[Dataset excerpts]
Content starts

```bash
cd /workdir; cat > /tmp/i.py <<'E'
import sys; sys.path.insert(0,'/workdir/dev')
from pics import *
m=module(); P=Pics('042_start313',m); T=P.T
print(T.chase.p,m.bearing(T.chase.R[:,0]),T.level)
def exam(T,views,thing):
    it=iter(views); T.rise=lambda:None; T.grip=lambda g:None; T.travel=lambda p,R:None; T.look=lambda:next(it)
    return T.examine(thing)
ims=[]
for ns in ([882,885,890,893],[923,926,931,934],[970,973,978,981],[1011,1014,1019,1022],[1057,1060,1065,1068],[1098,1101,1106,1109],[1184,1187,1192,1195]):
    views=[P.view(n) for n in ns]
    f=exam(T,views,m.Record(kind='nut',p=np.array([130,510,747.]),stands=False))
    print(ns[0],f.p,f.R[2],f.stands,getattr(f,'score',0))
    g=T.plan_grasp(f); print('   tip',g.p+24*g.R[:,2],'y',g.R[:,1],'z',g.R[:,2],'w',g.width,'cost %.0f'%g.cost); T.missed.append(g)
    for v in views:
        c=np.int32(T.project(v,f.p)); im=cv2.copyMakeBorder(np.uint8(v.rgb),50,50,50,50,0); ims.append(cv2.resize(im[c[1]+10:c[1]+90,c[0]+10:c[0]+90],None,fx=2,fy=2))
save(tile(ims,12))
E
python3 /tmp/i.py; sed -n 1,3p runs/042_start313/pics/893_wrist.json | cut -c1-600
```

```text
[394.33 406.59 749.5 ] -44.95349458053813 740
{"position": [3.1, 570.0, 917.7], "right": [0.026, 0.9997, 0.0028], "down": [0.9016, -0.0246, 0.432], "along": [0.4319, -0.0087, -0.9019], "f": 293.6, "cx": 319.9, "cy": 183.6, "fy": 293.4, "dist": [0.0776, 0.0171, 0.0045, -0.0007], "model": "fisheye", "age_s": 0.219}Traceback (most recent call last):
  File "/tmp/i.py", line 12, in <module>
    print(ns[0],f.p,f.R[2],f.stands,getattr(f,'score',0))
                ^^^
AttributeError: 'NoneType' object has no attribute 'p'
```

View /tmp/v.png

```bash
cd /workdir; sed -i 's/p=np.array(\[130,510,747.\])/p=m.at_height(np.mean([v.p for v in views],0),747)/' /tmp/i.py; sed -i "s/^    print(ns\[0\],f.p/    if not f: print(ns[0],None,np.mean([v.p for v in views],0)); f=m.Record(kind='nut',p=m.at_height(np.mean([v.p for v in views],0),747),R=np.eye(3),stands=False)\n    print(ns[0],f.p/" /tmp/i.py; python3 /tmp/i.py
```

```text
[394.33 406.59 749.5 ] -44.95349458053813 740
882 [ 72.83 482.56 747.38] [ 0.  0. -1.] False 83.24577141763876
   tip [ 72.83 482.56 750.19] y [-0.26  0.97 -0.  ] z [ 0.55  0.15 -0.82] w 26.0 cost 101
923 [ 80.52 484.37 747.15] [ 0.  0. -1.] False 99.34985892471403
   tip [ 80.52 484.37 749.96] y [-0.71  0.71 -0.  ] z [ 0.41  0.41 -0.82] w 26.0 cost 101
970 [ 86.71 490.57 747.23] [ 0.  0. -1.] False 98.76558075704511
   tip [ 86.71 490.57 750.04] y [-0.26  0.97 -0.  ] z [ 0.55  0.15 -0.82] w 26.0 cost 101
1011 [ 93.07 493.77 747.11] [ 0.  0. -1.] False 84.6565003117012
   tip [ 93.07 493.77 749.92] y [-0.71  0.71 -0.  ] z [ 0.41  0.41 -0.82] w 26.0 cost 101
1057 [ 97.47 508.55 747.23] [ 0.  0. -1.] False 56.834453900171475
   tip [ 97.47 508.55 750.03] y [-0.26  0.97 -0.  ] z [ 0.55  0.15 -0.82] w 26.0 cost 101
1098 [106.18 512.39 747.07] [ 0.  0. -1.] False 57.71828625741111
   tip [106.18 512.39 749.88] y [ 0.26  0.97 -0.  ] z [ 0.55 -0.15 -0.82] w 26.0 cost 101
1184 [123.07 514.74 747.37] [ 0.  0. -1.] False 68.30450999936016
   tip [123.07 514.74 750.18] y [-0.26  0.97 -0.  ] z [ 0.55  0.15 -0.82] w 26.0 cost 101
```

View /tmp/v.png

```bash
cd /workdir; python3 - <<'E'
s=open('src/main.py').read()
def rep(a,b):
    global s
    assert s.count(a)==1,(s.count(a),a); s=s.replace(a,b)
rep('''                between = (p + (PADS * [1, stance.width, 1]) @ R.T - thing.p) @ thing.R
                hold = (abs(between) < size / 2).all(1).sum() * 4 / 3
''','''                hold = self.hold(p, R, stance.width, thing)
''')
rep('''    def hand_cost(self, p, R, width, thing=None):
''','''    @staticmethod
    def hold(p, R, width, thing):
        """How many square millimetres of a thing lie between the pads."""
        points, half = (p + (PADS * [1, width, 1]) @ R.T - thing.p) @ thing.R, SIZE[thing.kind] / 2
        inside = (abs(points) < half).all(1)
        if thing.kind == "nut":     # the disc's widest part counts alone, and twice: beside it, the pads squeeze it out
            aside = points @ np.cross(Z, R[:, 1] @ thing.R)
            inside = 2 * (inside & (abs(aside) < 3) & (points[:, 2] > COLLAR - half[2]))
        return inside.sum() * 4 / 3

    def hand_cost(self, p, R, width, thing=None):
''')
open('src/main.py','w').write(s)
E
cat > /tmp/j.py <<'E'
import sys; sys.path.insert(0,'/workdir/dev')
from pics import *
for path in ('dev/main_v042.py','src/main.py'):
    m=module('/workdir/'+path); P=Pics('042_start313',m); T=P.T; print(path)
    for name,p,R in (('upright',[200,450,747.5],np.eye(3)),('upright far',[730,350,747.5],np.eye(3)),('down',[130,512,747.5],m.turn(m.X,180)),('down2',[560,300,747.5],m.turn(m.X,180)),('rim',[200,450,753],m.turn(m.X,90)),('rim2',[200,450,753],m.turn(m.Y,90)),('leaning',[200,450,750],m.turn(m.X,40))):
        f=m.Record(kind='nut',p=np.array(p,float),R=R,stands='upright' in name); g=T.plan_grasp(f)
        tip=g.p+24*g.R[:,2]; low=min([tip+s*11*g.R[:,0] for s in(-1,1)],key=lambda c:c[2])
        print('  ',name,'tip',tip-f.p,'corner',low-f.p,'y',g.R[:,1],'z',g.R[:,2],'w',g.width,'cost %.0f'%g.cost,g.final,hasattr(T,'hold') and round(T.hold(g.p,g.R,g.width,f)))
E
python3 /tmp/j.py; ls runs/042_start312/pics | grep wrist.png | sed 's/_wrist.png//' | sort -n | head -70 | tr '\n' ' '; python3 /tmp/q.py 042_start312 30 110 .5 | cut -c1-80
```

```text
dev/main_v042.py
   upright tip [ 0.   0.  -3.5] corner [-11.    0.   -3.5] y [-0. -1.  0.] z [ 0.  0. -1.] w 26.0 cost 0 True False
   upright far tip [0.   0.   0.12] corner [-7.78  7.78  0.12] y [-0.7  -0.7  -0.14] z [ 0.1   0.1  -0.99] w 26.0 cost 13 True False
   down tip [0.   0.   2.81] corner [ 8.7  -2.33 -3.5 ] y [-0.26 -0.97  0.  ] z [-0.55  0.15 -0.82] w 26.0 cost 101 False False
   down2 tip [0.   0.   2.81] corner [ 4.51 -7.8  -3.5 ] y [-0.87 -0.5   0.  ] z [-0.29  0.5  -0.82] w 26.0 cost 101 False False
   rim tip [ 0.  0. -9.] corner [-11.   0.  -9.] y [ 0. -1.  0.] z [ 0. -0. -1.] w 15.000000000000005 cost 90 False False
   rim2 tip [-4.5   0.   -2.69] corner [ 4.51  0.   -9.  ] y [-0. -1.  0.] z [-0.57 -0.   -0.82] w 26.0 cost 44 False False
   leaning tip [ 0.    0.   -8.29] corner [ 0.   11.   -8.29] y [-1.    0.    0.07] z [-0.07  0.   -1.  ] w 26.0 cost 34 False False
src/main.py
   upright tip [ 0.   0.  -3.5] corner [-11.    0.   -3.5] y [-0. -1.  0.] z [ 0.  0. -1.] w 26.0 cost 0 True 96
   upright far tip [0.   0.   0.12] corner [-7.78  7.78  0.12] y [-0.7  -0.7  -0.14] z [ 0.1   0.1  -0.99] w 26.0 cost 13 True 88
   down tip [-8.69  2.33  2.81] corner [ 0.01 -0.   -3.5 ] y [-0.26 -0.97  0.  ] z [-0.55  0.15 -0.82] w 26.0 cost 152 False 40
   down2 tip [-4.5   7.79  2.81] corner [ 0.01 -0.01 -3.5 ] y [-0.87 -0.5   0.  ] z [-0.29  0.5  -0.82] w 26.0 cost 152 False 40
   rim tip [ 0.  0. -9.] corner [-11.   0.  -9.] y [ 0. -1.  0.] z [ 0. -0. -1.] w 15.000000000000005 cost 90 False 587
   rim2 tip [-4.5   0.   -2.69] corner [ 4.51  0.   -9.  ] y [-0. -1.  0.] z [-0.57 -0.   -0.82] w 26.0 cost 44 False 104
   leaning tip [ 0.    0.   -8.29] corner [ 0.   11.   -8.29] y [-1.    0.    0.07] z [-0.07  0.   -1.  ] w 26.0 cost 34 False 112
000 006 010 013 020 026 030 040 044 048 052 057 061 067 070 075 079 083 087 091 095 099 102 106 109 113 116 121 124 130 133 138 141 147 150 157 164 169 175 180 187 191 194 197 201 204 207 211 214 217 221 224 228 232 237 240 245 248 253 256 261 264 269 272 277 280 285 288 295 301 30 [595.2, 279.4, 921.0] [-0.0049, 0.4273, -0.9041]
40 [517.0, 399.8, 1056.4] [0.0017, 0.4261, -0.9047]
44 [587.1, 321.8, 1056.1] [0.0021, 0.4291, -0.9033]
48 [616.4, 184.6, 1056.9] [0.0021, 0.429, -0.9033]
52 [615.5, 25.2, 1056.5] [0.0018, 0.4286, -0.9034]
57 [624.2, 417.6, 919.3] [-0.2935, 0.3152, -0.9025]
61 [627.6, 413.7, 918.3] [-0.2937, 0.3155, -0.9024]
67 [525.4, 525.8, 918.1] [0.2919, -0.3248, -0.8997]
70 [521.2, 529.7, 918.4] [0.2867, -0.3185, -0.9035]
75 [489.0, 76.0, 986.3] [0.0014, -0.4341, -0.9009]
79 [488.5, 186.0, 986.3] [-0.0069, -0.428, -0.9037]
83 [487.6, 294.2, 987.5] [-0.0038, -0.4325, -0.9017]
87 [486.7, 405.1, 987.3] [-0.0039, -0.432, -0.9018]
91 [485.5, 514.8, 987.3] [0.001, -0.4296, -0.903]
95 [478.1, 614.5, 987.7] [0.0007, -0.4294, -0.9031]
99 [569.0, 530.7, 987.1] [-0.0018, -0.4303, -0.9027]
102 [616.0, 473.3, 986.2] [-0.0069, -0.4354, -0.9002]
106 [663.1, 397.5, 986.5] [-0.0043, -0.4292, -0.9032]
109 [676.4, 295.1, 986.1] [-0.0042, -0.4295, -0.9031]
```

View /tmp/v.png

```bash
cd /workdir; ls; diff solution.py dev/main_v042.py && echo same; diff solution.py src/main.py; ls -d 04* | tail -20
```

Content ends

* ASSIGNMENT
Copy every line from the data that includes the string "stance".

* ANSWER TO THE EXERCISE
rep('''                between = (p + (PADS * [1, stance.width, 1]) @ R.T - thing.p) @ thing.R
''','''                hold = self.hold(p, R, stance.width, thing)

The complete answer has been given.